Chances are, everyone has heard of B.B. King. But how much is known about his guitar?
Most of this is common knowledge. But, in case you didn’t know, here are some interesting facts surrounding B.B. King and his guitar Lucille.
B.B. King didn’t always play a guitar named Lucille. In fact, his early recordings on RPM Records featured him playing a Fender Telecaster. However, fairly early in his career, B.B. King switched to a Gibson ES-355, and played many variations of it, making it his primary guitar of choice.
His guitars weren’t always named Lucille. That is, until 1949. That winter, King was playing a dance hall in Twist, Arkansas. In order to heat the hall, a barrel half filled with kerosine was placed in the center of the hall and lit on fire. This was common practice at that time. While King was on stage, two men began to fight, and knocked the barrel over, causing the hall to go up in flames. Everyone ran out in a panic. Once outside, King realized he lad left his prized $30 Gibson guitar inside the building, and he ran back in to save it. The next day, King learned that the two men were fighting over a woman named Lucille. King named that guitar Lucille, to remind him never to do something as stupid as run back in a burning building for a guitar, and never to fight over a woman. Two people died in the fire. King was almost the third fatality.
Ine song has been recored directly about Lucille. The song, names Lucille, is included on the B. B. King Anthology 1962–1998 album. In the song, which is laced with solos, King praises the guitar, and lets the audience know the love he has for the instrument. In his words, ”When I sing, I play in my mind; the minute I stop singing orally, I start to sing by playing Lucille.”
The original Lucille, a Gibson ES-355TD-SV, has F-holes in it and more. Most modern versions of Lucille are made without the f-holes, at the request of King, to help reduce feedback. The modern ones also have different inlays and a maple neck.
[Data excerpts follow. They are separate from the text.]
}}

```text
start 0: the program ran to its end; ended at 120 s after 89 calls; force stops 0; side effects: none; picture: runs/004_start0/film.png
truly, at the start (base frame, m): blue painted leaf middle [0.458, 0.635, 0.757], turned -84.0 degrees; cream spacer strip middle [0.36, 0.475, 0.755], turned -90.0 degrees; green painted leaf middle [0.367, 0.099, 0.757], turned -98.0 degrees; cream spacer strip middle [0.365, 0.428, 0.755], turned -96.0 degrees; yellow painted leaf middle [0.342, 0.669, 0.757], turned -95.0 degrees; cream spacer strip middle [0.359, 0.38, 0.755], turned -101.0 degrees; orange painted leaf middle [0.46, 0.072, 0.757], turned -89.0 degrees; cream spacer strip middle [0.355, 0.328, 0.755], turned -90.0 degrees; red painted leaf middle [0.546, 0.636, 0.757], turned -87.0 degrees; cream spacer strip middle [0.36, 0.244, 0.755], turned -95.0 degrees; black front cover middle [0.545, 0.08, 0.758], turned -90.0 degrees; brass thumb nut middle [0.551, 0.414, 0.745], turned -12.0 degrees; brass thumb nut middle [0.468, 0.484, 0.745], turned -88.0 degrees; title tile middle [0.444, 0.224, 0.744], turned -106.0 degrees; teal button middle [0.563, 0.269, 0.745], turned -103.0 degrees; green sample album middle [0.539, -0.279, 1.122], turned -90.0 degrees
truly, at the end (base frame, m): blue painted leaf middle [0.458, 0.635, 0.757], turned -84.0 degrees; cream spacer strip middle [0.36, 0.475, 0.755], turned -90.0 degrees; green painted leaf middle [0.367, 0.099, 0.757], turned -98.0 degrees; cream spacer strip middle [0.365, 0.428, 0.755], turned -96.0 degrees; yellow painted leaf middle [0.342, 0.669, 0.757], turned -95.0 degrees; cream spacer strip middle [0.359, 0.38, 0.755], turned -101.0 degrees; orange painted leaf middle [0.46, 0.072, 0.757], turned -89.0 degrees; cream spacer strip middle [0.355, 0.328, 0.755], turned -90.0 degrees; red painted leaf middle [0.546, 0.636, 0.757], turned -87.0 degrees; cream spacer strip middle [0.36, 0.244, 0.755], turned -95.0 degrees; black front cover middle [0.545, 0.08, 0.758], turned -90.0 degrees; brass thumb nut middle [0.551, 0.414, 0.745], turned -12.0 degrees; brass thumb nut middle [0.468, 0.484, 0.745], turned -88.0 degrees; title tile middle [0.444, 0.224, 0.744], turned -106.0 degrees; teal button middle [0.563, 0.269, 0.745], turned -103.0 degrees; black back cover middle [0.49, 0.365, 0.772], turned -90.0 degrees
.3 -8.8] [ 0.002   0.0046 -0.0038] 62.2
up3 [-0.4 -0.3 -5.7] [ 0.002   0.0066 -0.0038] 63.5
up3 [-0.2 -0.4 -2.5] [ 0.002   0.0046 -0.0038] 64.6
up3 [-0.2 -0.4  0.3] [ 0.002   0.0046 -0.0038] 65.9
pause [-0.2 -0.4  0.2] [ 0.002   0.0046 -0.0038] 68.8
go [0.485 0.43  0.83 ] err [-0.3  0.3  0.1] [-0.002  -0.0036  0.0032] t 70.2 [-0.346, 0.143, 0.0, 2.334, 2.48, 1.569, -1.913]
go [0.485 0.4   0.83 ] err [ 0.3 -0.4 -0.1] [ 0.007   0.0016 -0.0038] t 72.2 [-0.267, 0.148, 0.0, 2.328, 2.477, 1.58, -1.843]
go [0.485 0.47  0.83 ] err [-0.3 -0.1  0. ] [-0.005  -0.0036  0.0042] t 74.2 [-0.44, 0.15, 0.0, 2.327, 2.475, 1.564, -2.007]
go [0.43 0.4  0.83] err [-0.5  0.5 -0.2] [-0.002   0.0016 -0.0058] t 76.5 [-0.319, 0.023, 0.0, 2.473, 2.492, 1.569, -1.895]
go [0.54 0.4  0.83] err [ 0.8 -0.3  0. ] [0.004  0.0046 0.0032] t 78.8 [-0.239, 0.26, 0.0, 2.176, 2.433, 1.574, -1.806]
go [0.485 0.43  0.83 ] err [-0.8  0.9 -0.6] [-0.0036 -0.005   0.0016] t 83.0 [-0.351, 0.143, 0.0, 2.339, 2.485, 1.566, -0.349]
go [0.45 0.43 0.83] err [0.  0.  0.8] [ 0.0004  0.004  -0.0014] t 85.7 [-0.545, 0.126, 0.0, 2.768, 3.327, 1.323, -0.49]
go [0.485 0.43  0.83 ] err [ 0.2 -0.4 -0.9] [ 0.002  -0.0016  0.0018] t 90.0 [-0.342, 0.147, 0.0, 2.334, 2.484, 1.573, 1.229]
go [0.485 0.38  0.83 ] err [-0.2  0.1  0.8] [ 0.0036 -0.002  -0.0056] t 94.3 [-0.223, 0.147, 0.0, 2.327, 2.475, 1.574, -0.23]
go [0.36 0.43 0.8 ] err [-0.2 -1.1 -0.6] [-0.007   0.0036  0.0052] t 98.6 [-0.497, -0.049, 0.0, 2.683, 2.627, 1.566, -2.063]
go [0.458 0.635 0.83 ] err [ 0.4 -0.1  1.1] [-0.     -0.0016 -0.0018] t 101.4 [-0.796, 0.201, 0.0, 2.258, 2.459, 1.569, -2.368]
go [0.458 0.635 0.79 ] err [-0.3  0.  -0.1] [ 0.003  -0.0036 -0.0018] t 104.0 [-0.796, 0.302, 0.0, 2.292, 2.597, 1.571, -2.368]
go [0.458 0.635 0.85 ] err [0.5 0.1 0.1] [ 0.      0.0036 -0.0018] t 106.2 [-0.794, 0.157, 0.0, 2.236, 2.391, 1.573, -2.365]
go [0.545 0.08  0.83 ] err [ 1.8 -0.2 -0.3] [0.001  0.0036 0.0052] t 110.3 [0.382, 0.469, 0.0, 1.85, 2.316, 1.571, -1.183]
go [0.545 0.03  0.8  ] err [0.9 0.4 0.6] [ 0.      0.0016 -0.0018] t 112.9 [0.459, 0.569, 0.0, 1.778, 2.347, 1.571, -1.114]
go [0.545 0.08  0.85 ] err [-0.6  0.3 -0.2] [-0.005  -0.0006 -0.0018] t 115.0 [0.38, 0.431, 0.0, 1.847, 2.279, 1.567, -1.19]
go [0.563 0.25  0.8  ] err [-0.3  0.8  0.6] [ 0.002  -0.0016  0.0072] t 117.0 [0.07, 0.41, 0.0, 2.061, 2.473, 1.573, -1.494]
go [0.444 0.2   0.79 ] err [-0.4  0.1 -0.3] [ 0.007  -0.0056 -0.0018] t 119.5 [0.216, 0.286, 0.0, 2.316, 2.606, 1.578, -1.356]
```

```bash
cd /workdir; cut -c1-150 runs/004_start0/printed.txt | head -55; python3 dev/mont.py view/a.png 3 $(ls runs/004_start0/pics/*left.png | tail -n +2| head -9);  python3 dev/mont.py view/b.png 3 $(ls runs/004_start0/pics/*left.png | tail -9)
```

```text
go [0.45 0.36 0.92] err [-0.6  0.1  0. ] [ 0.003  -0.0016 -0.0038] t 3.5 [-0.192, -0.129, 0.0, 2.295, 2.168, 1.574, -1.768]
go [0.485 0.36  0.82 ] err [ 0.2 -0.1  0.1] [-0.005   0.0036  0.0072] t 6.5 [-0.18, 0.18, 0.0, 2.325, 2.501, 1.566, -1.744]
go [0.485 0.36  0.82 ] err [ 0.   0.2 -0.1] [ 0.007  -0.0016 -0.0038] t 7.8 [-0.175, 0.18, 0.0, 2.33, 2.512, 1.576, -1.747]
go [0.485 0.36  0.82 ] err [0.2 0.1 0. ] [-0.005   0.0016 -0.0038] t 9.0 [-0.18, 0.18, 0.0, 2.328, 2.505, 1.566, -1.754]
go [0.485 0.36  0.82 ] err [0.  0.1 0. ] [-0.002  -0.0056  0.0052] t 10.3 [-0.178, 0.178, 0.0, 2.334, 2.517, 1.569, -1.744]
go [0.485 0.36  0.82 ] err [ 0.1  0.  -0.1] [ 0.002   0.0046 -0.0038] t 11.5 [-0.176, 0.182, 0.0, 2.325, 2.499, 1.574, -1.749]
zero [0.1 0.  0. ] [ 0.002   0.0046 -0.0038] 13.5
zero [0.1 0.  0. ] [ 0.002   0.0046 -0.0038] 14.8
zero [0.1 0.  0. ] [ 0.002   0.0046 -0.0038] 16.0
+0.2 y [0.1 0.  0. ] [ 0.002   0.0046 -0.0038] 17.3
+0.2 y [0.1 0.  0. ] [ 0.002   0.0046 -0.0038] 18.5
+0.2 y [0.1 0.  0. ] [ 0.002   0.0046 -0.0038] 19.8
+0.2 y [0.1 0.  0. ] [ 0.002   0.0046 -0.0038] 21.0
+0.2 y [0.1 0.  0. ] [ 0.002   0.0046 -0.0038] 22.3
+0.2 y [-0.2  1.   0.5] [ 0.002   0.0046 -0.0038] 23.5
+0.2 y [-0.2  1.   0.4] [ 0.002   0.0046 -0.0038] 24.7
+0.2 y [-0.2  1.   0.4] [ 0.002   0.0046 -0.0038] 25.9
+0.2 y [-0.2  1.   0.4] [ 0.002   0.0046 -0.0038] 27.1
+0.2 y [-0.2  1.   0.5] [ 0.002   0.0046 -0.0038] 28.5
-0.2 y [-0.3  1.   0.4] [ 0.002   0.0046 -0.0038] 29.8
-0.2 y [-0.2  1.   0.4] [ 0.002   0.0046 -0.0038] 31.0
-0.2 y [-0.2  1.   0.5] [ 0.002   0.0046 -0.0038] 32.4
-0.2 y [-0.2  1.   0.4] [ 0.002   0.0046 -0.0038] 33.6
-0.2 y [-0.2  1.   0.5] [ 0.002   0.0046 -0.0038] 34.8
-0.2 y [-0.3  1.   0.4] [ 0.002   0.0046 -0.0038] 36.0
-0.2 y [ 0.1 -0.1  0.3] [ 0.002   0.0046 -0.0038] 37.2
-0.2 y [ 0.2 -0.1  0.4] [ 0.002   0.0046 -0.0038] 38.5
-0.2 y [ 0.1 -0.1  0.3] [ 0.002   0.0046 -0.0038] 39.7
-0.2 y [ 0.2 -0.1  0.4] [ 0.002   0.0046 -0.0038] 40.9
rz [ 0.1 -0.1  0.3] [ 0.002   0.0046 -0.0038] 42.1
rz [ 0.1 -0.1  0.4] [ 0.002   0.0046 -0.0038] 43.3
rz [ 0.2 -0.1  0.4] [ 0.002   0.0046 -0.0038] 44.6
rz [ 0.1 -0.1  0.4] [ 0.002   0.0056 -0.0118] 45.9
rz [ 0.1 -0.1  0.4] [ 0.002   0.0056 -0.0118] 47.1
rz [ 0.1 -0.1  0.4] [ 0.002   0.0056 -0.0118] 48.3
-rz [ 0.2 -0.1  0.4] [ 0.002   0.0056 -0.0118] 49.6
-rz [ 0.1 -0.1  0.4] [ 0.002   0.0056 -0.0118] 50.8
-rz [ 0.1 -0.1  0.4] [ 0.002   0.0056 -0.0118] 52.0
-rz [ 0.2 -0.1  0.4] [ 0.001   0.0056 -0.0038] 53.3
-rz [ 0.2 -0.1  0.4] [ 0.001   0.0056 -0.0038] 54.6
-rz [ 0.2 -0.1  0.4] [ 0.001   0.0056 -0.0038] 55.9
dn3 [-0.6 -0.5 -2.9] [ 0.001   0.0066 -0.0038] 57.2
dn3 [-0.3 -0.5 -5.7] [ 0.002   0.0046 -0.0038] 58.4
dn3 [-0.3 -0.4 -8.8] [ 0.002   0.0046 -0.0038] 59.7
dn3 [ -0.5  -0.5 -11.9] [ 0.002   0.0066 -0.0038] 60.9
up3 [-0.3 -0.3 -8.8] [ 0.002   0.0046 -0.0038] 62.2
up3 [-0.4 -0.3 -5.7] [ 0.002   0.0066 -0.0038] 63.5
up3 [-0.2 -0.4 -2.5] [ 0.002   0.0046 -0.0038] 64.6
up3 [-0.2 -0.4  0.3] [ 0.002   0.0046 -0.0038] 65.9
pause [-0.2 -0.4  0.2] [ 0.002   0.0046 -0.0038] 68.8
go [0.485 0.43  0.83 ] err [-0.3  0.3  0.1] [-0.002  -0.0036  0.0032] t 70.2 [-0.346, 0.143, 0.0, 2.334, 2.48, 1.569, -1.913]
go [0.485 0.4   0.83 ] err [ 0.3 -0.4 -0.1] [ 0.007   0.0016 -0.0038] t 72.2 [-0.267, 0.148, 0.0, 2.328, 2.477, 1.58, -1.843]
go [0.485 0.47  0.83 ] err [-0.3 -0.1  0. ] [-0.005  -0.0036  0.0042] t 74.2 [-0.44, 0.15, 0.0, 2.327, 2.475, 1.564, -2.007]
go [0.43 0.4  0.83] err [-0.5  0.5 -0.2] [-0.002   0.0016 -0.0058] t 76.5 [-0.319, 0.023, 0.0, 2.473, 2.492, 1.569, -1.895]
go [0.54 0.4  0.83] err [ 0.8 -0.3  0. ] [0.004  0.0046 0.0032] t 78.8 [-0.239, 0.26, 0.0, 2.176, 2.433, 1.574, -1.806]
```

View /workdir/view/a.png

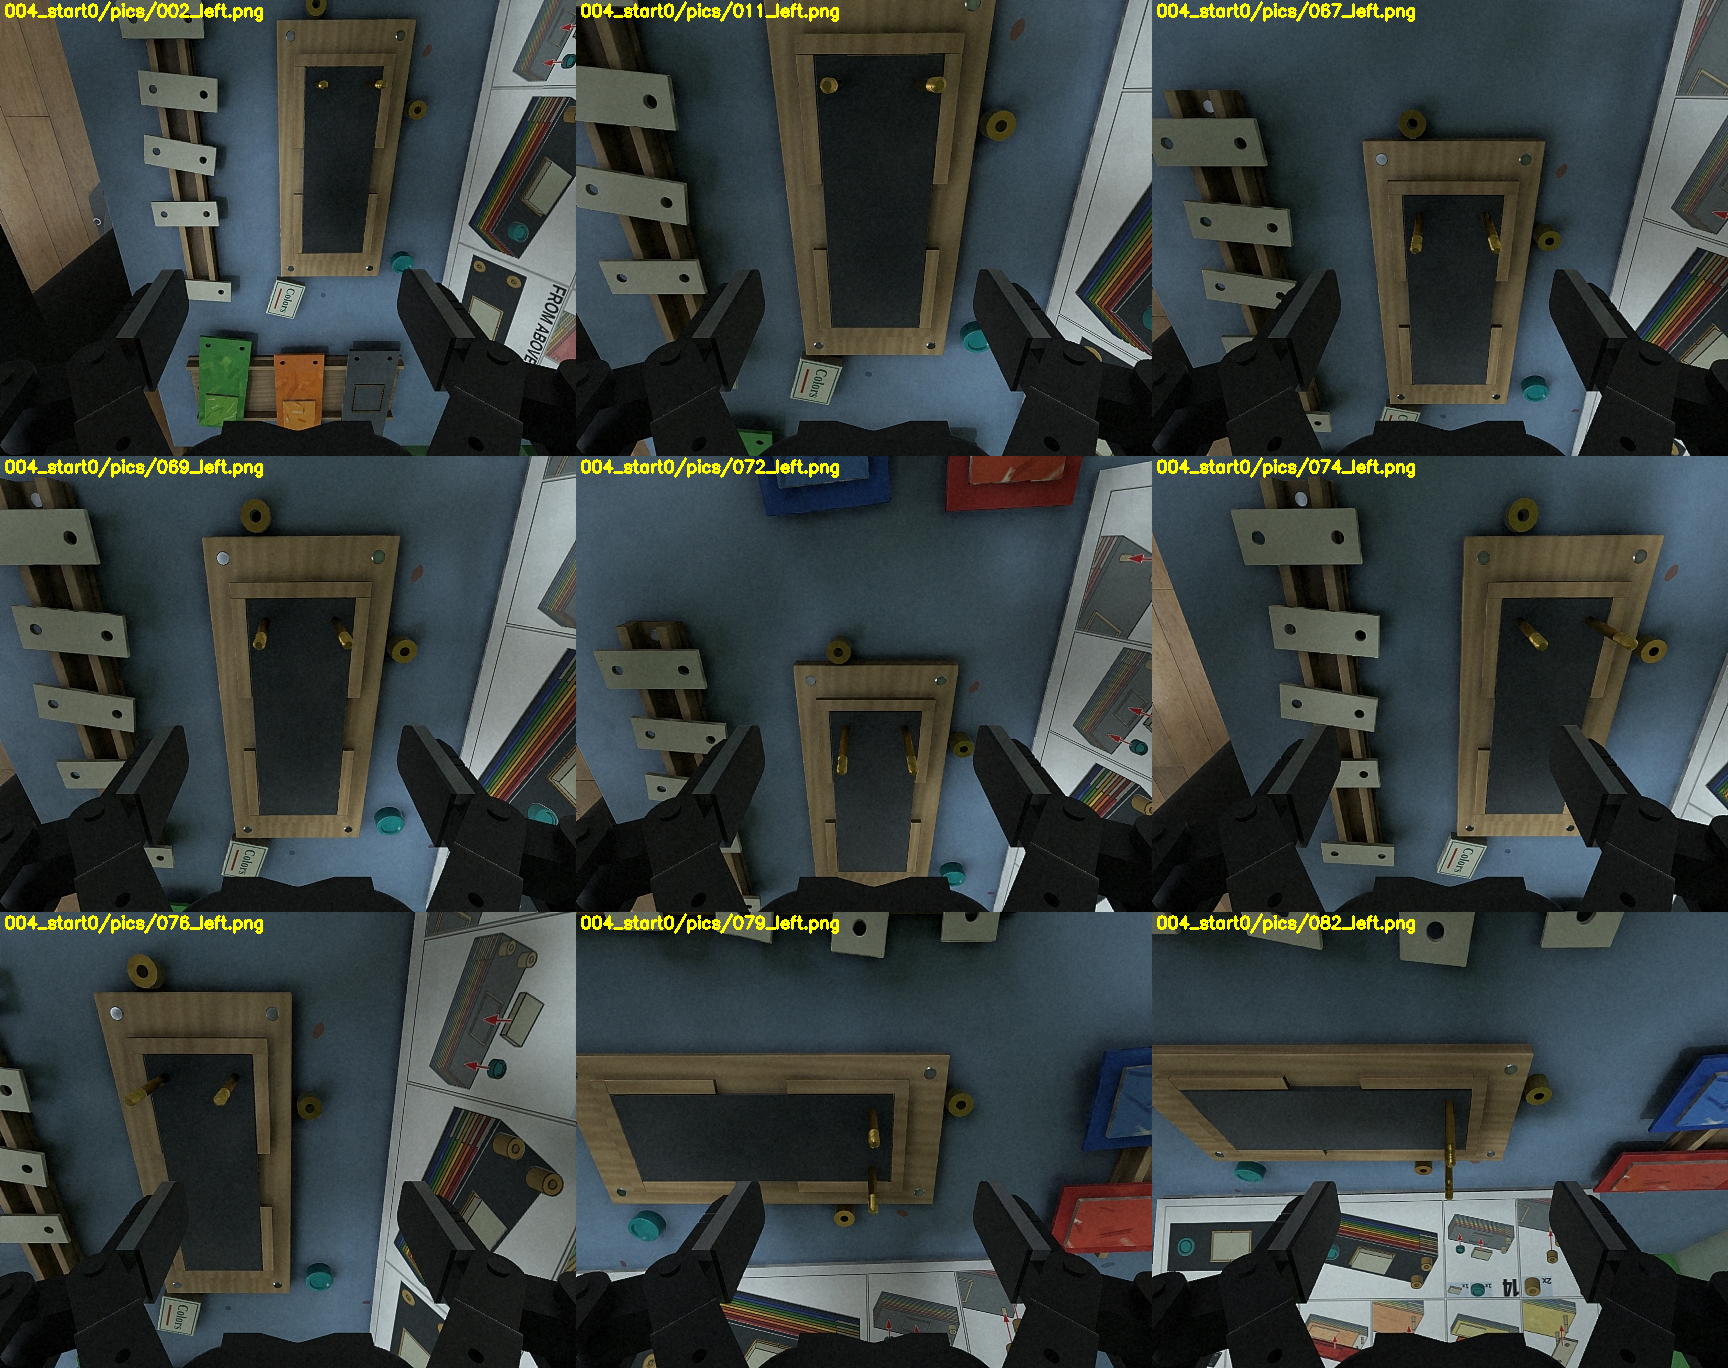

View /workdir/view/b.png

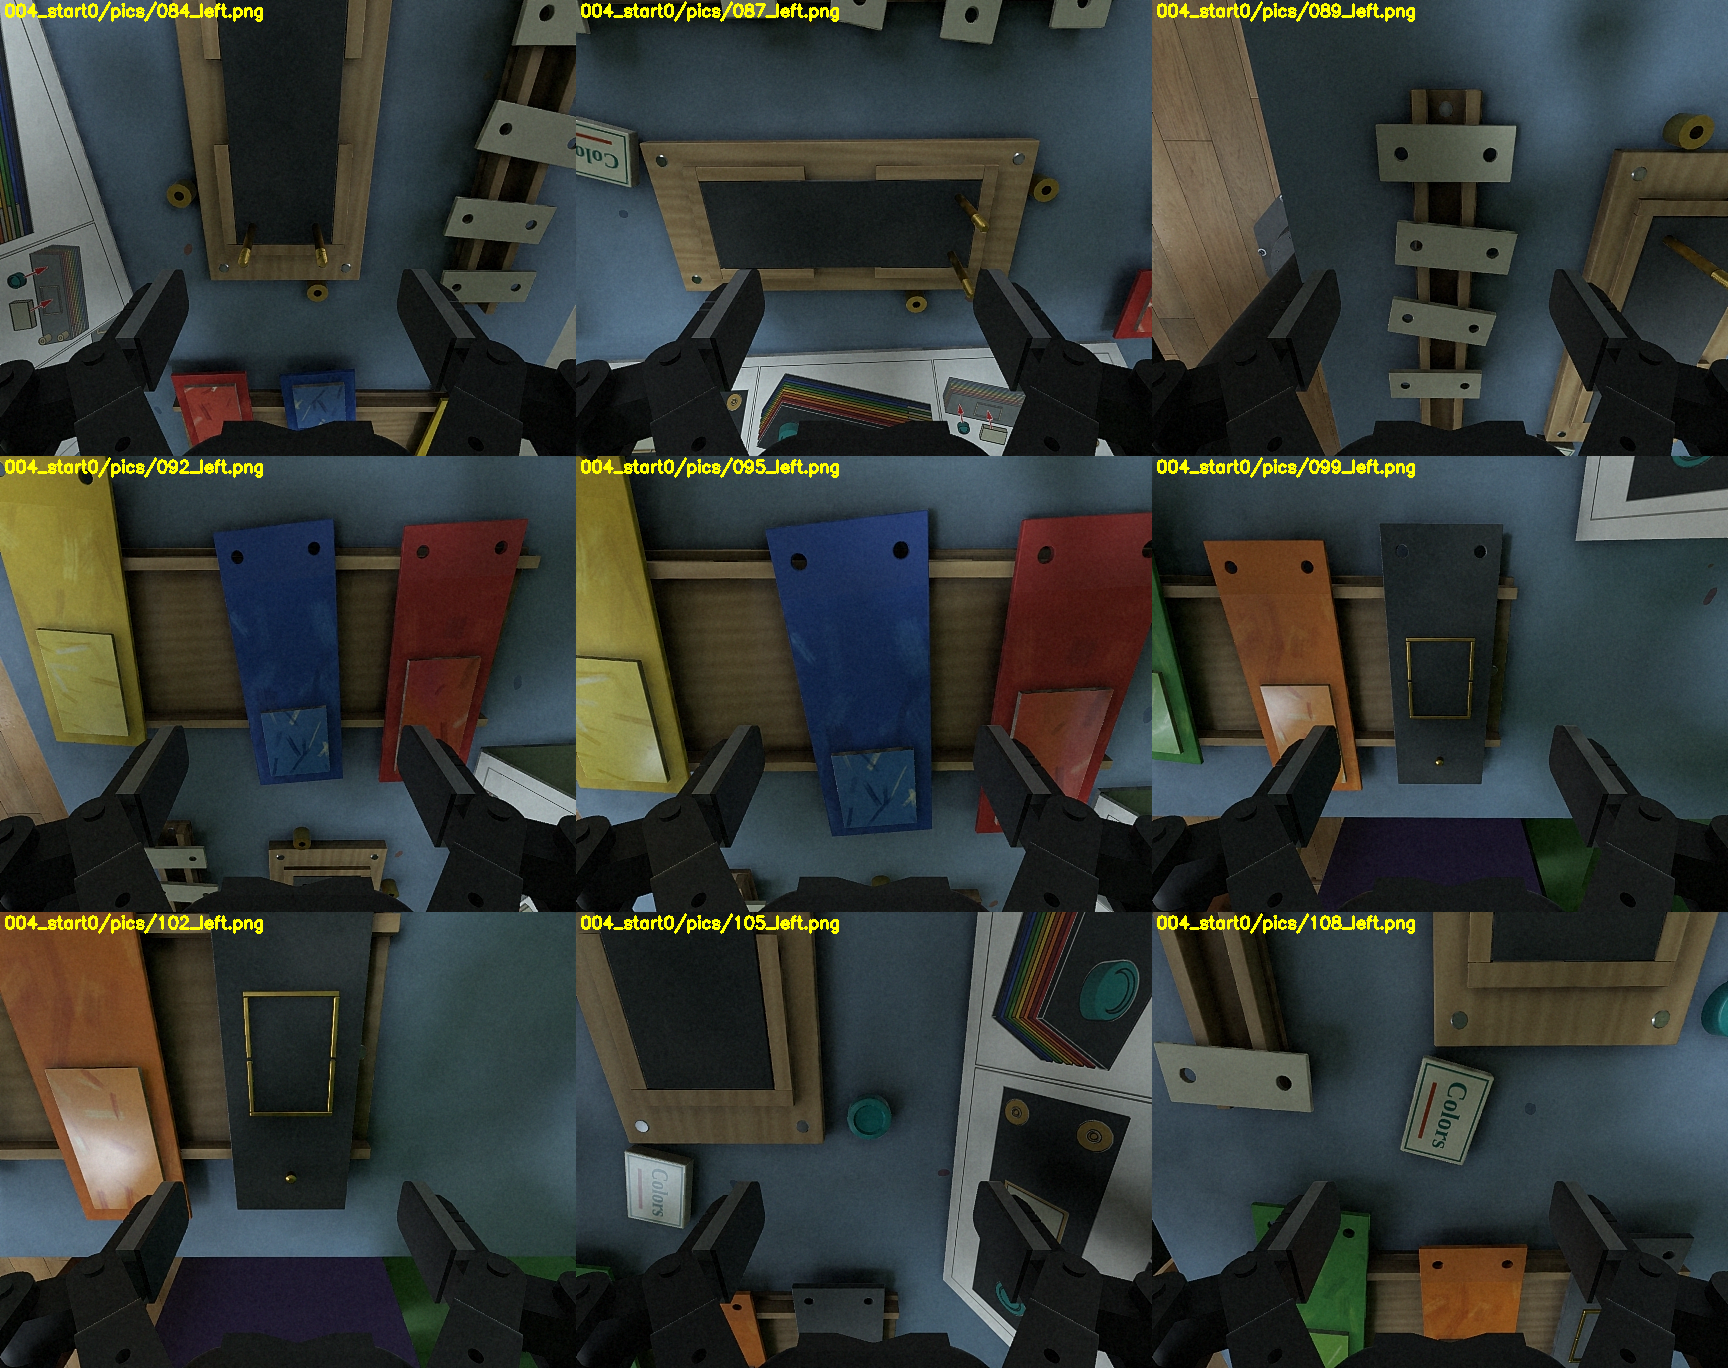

In 2005, for B.B. King’s 80th Birthday, Gibson made a special run of 80 Gibson Lucilles, referred to as the ’80th Birthday Lucille’. The first prototype was presented to King as a birthday present. King used the guitar as his main guitar until the summer of 2009, when it was stolen from him. On September 10, 2009, Eric Dahl unknowingly purchased the stolen instrument from a pawn shop in Las Vegas. Upon researching information on the instrument, he was contacted by a Gibson Artist Relations representative, who informed Dahl of the stolen status of the guitar. This Lucille was returned to King in late November 2009, who was happy to receive his 80th birthday present back. Dahl was more than happy to return the guitar to King.